Salut les Copains,
Tout d'abord merci pour les messages des membres et coup de fil, notamment lors de la sortie Cantal. Et désolé de ne pas avoir donné de nouvelles plus tôt. Je voulais le faire depuis un moment mais je ne vais sur internet qu'a petite doses, pour le boulot. Un coup de fil d'un membre du forum m'a incité à le faire.
J'ai vécu beaucoup de chamboulement depuis septembre. J'ai l'impression qu'une année entière c'est écoulée tellement ce fut dense. Plein de c*u!lles qui se sont enchaînées, perte de mon téléphone (tout neuf), perte de carte bleue, etc... C'est la plus grande épreuve de toute ma vie. Y'a eu des hauts et des bas, surtout des bas, et c'est pas terminé. L'heure n'est pas encore au bilan.

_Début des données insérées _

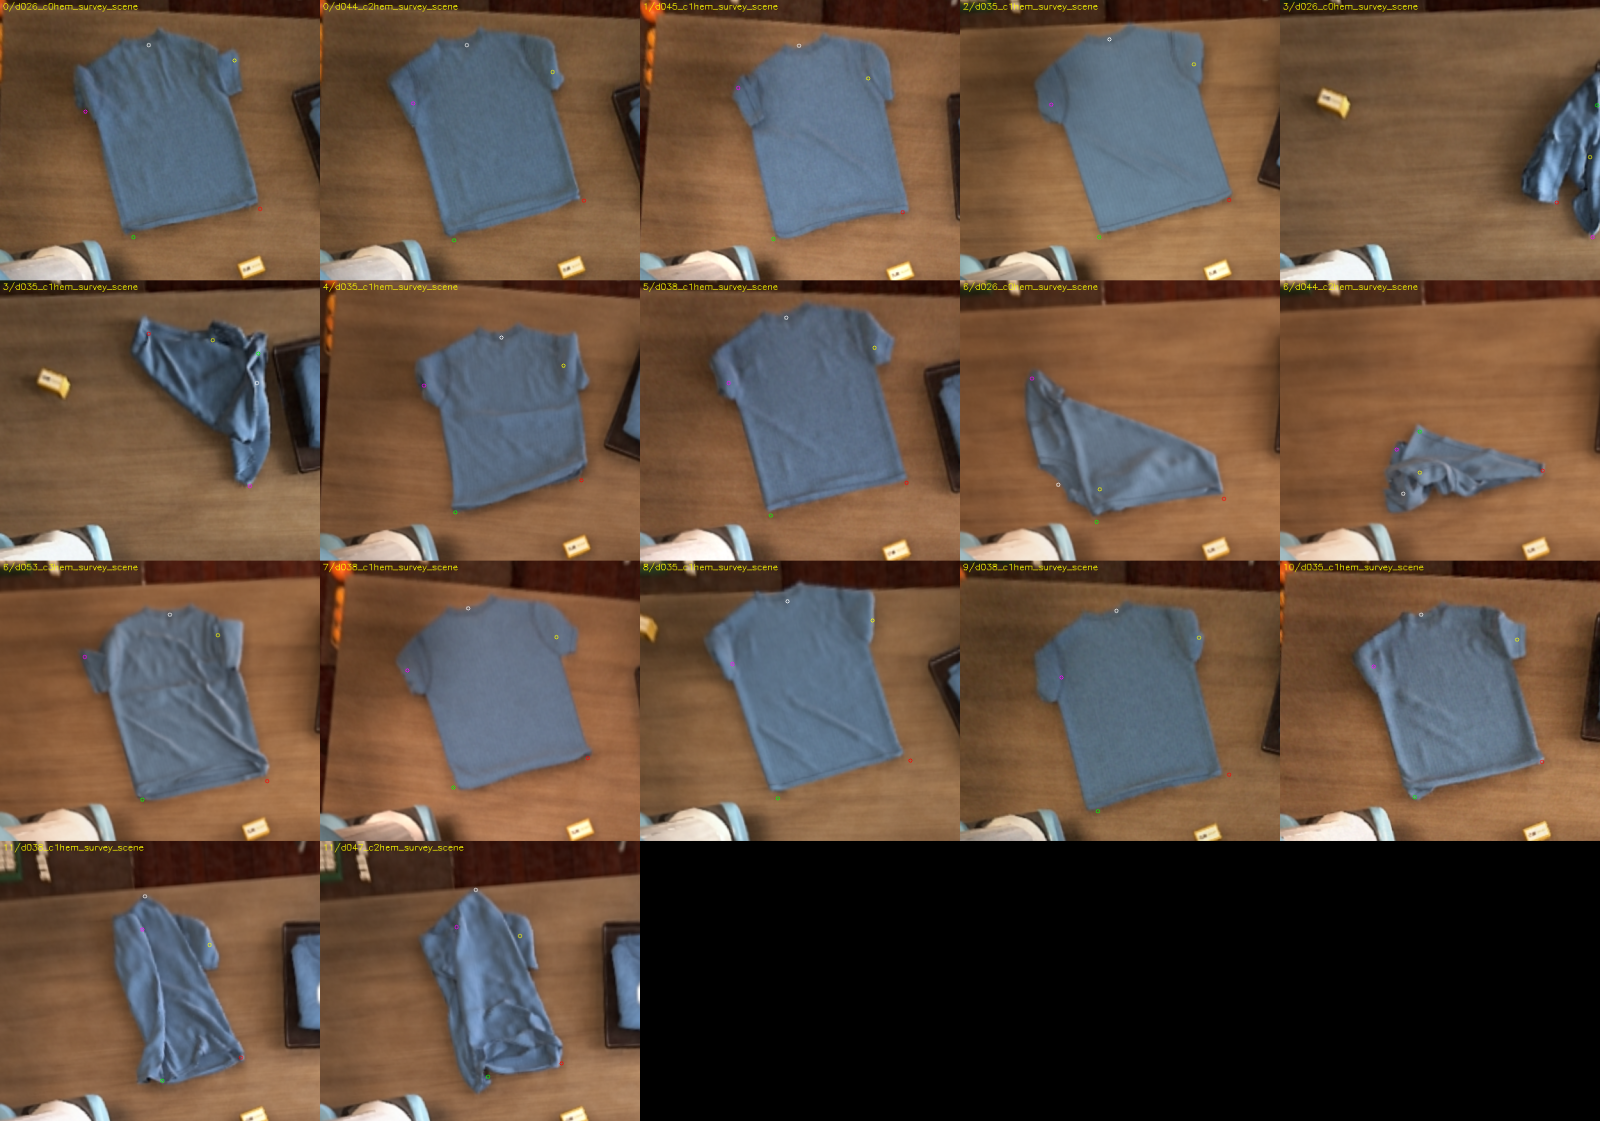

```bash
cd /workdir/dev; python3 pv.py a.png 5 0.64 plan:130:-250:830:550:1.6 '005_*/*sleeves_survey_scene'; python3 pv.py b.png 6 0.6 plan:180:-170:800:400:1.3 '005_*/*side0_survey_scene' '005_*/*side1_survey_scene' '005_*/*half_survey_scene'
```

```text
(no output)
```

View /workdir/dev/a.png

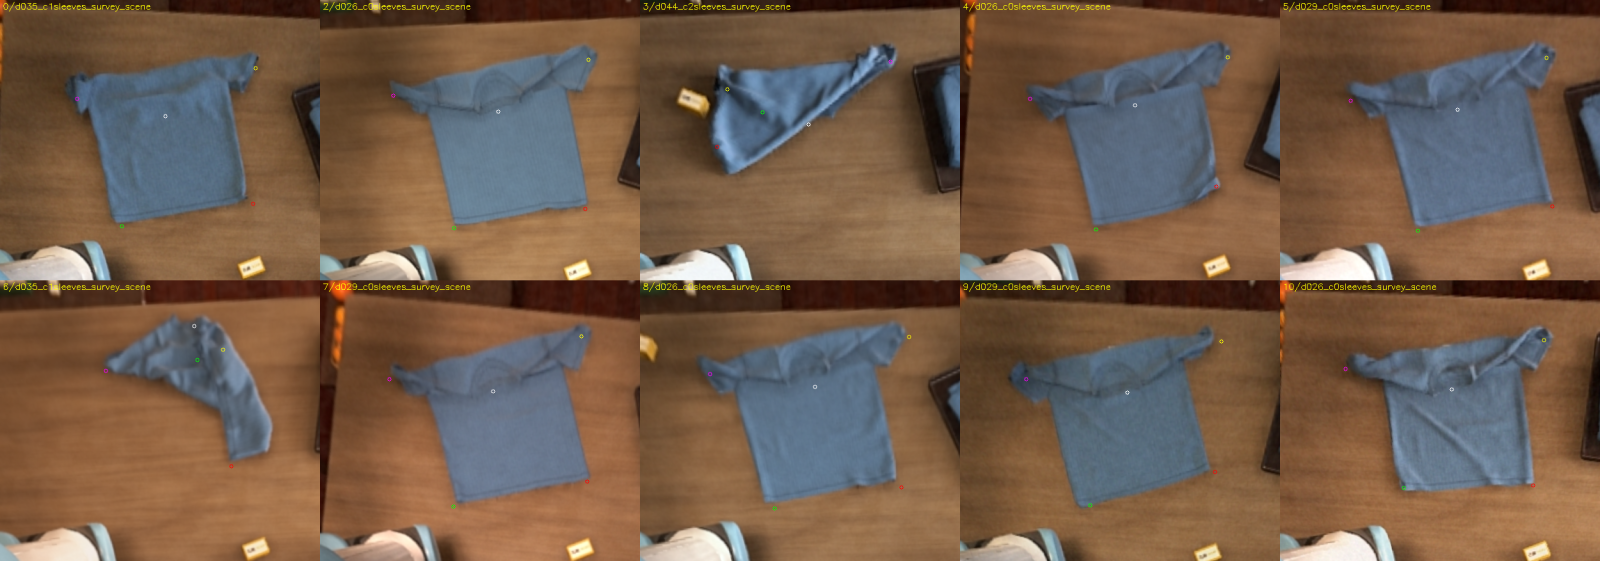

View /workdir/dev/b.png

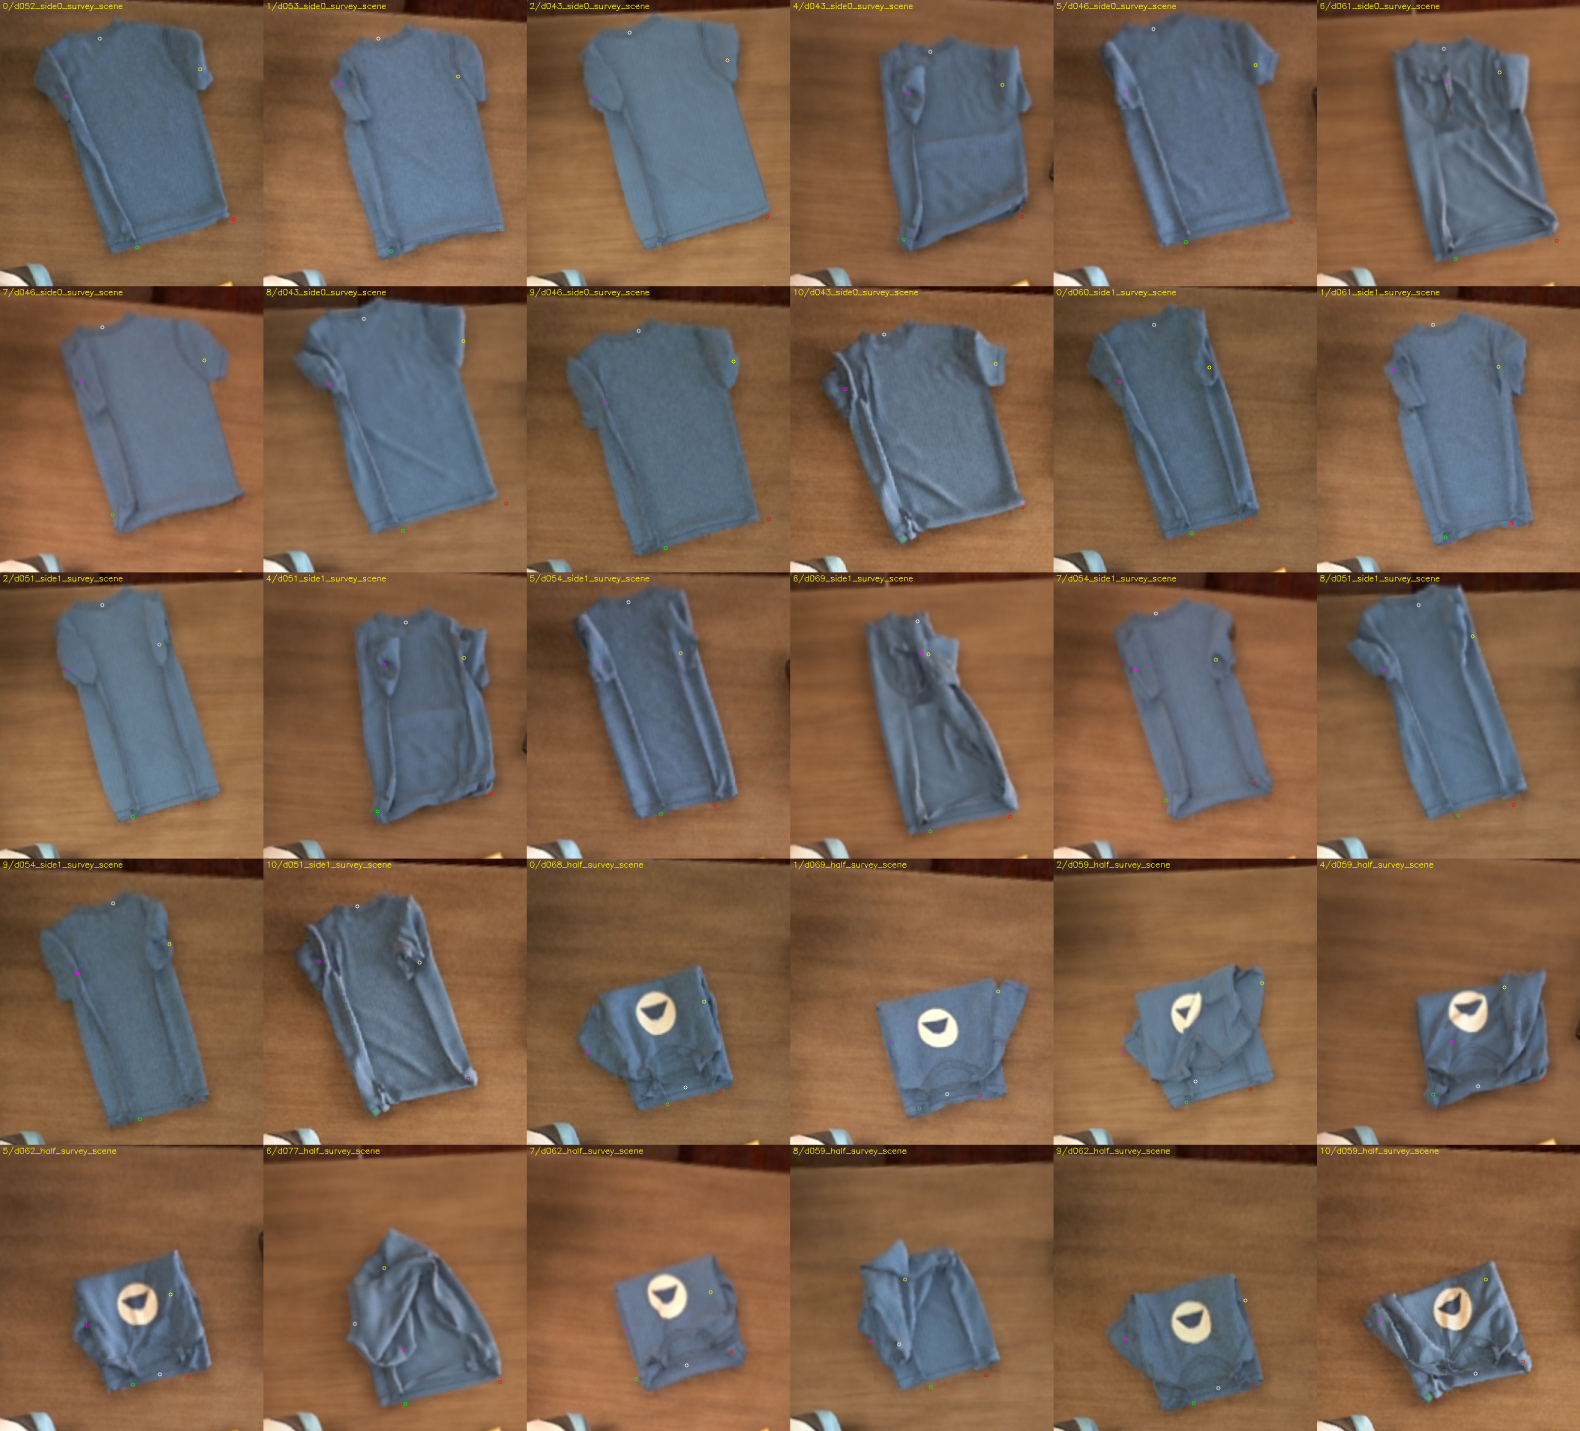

J'ai repris le boulot doucement, actuellement je me limite à un mi-temps pour ne pas tirer sur la corde. Ce qui a un peu soulagé ma situation financière quotidienne mais je suis pas encore totalement serein sur ce point et j'ai des dettes à rembourser. Je suis toujours en recherche d'un logement indépendant de mon atelier car celui-ci est totalement insalubre. J'ai eu quelques pistes infructueuse. J'ai pensé à lâcher ce local pour ne pas avoir à assumer deux loyers mais je n'ai rien trouvé d'assez grand, dans mes moyens qui permettrai d'installer l'atelier dans un logement. Je cherche un lieu où je pourrais m'installer en cabane ou autre habitat "léger".
Concernant les soins je me heurte à une réalité qui me déconcerte pour un pays comme le notre. A savoir qu'il est très difficile de se faire aider malgré notre système de santé. Un vrai parcours du combattant. J'étais loin de penser que l'accès au soin d'ordre psychologique était si complexe. Le peu de psychiatres remboursés sont complètement débordés. Le CMP est encore plus saturé, 6 mois d'attente pour un rendez-vous et plus d'un an pour une éventuelle prise en charge. Soit près de deux ans avant d'avoir accès aux soins... La seule solution pour une prise en charge rapide et régulière est de se diriger vers un praticien libéral. Chose impossible lorsqu'on (sur)vie avec juste le RSA. C'est donc un cercle vicieux sans fin lorsqu'on souffre de troubles graves qui empêche d'avoir une activité professionnelle "stable" et nécessite un suivi régulier et fréquent. Surtout si l'on est travailleur indépendant, pour vous donner un ordre d'idée, si je me déclare en maladie ma caisse de santé me verse 320€ par mois.
J'avais réussi, non sans mal, à trouver un psychiatre. D'après mon médecin traitant il me faudrait un accompagnement d'une heure tout les 15 jours alors que je n'ai eu accès qu'a 30 minutes tout les deux mois... Je parle au passé car je n'ai plus de suivi actuellement, la psy que j'avais trouvé a mis fin à nos entretiens. Sans réellement me l'annoncer. Son dernier message, envoyé en décembre, disait qu'elle me recontacterai pour me fixer nouveaux rendez-vous. Je n'ai jamais eu de nouvelle depuis. Par la suite je l'ai recontacté en lui demandant conseil pour trouver un autre praticien... Je n'ai jamais eu de réponse...
Du coup je me débrouille avec les moyens que j'ai. Je limite les symptômes en suivant un traitement à base d'huiles essentielles, plantes et autres, plus un suivi chez un médecin traditionnel chinois pour limiter les répercutions physiques. J'étais assez septique concernant les huiles essentielles pourtant ça fonctionne plutôt bien pour l'instant, notamment concernant mes migraines (d'origine psychologiques). C'est coûteux mais ça reste dans mes moyens.
Actuellement je reste confiant pour l'avenir. Ma situation avance, lentement, mais ça avance malgré les hauts et les bas. Avec le retour des beaux jours le moral va mieux. Concernant la relation avec mon ex ça c'est apaisé malgré tout un tas de rebondissement. On se voit toujours même si on est plus ensemble. Je sais pas ce que ça va donner. Quelque soit l'issu ce sera difficile, je m'y prépare.
Pour finir sur une touche plus joyeuse. Je vais essayer d'organiser une rencontre forum au printemps, quelque chose de différent, j'y réfléchi.